Nos dias 15 de fevereiro e 21 de março foram realizadas reuniões com o MPE (Ministério Público do Estado) e representantes da SESAB (Secretária de Saúde da Bahia) e das maternidades de Salvador e de alguns municípios da Bahia para discutir a situação e pensar formas de enfrentamento do problema. Na primeira reunião a discussão girou em torno da situação nas Maternidades José Maria de Magalhães Neto (JMMN) e Climério de Oliveira, ambas em situação de superlotação e baixa rotatividade dos leitos. Na mesma reunião, houve também uma discussão sobre os leitos nas maternidades do interior.
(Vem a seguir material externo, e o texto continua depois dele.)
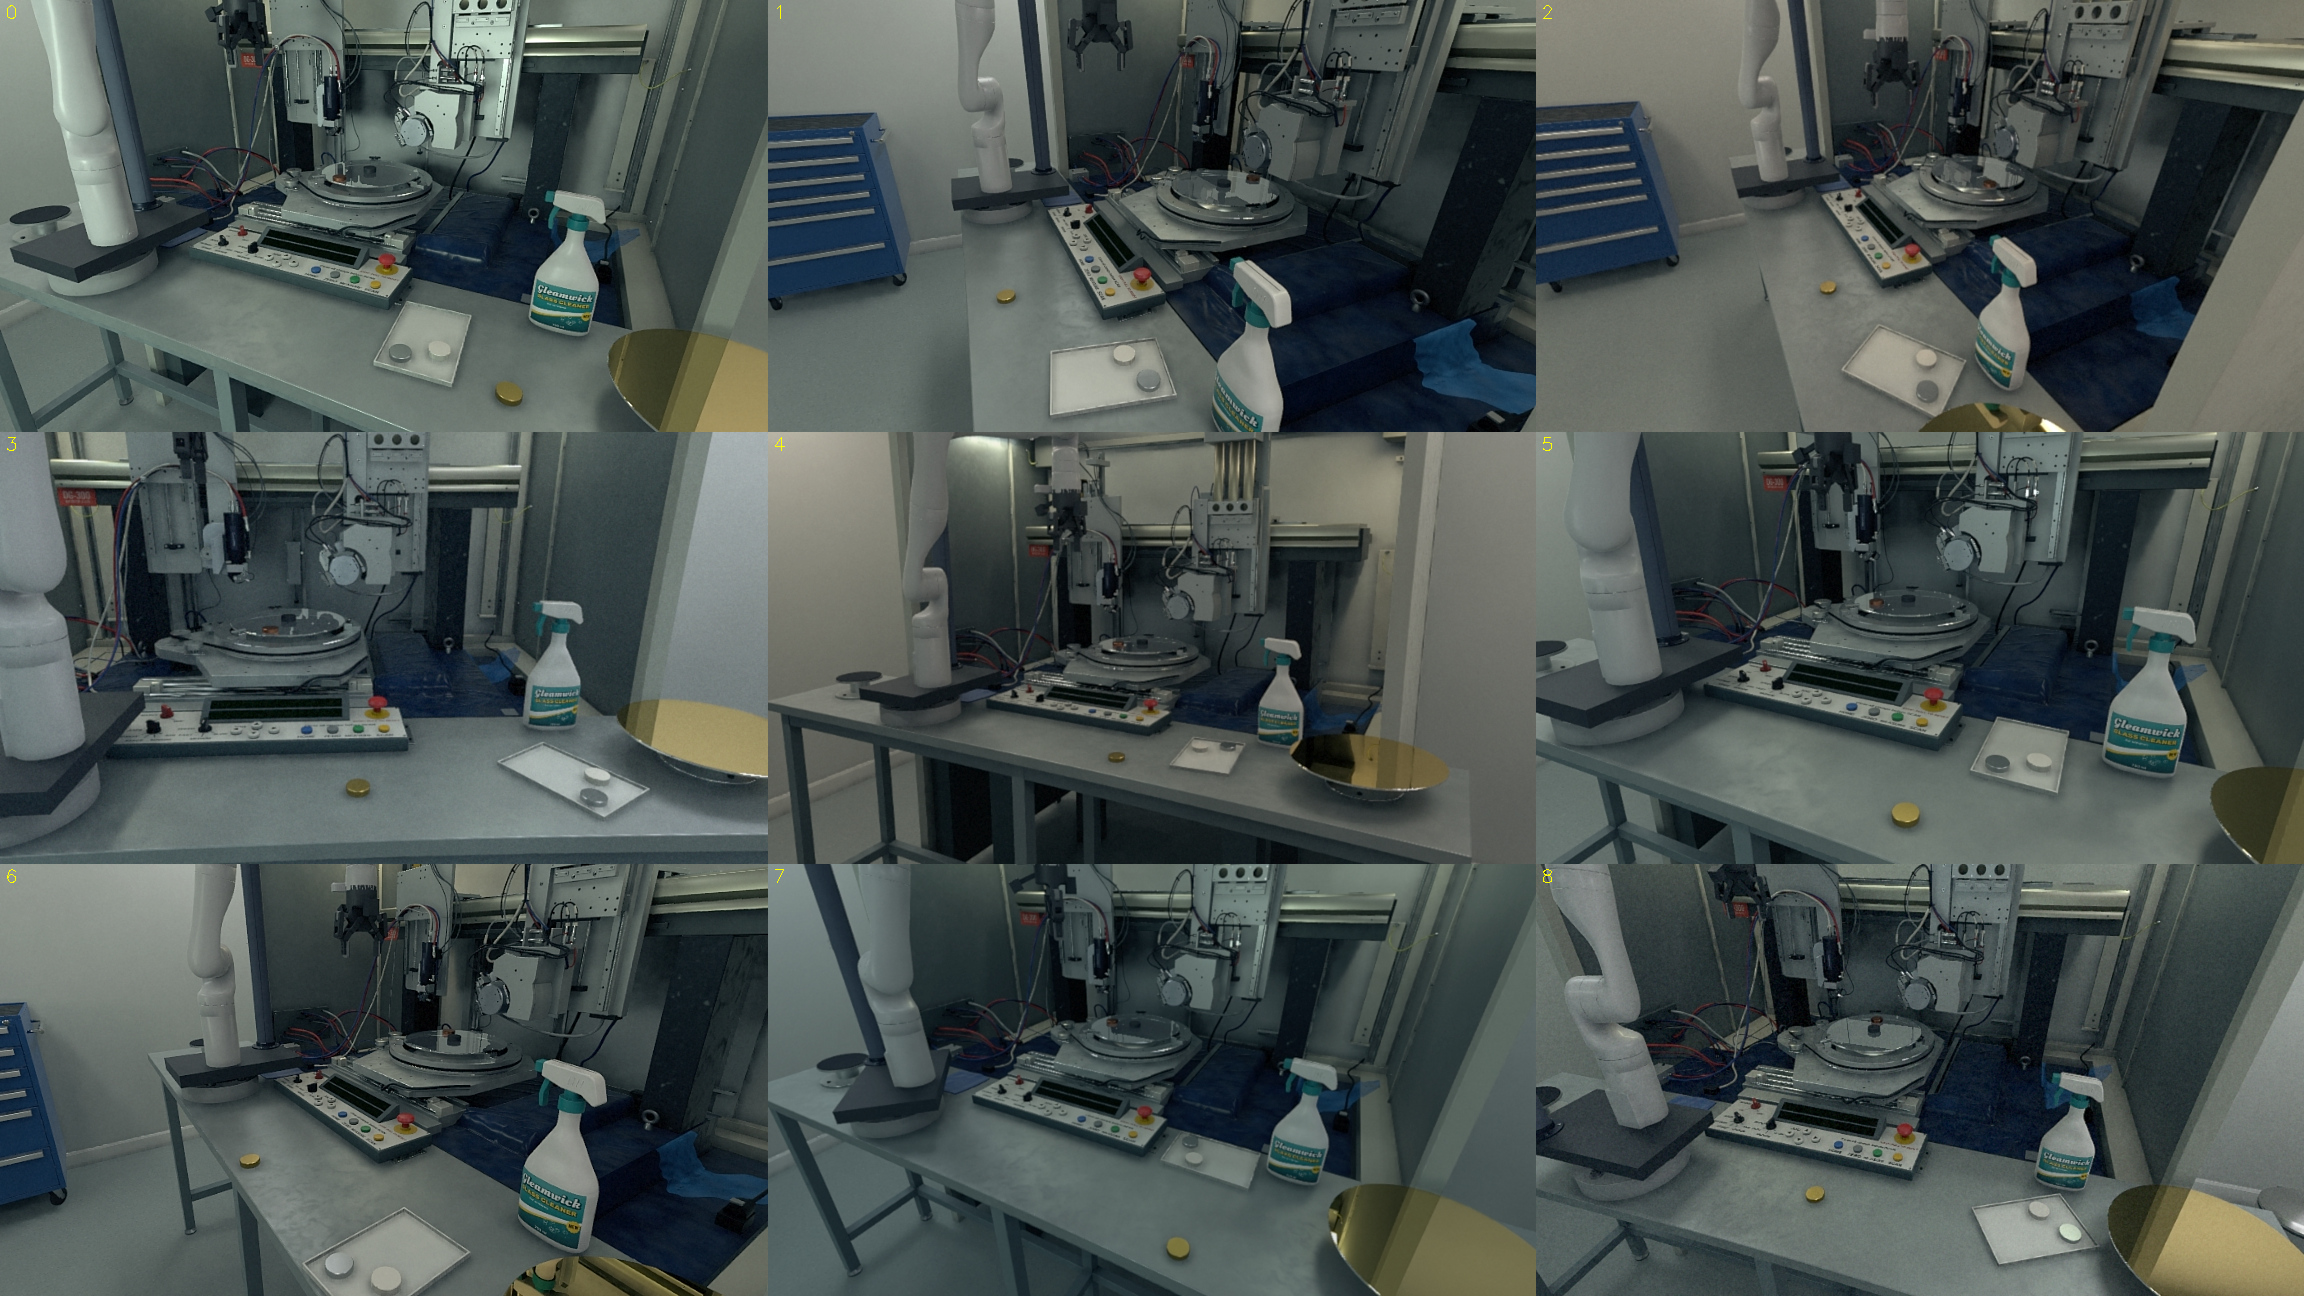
Como solução, a SESAB apresentou uma política de metas para as unidades que fizerem mais que 50 partos/mês, os partos a partir do 51º seriam pagos em dobro.
Na segunda reunião, houve uma ampla discussão em relação à superlotação das maternidades de Salvador, foram apresentados como fatores do problema: o deslocamento das gestantes de outras cidades e a alocação para a realização do parto em Salvador, bem como a preferência da gestante em realizar o parto numa maternidade que não pertence ao distrito sanitário da família a qual possivelmente tenha vínculo aqui na cidade, o compartilhamento dos leitos tanto para casos de obstetrícia quanto para casos ginecológicos, nas situações de emergência e nos partos de alto risco. Além disso, o representante da maternidade do Hospital Sagrada Família colocou que a quantia repassada pelo Governo (federal ou estadual?) para manutenção dos leitos do SUS é insuficiente sendo os partos realizados através dos planos de saúde que sustentam a parte financeira do local. Como solução, o representante apresentou o Mapa de Vinculação da Gestante.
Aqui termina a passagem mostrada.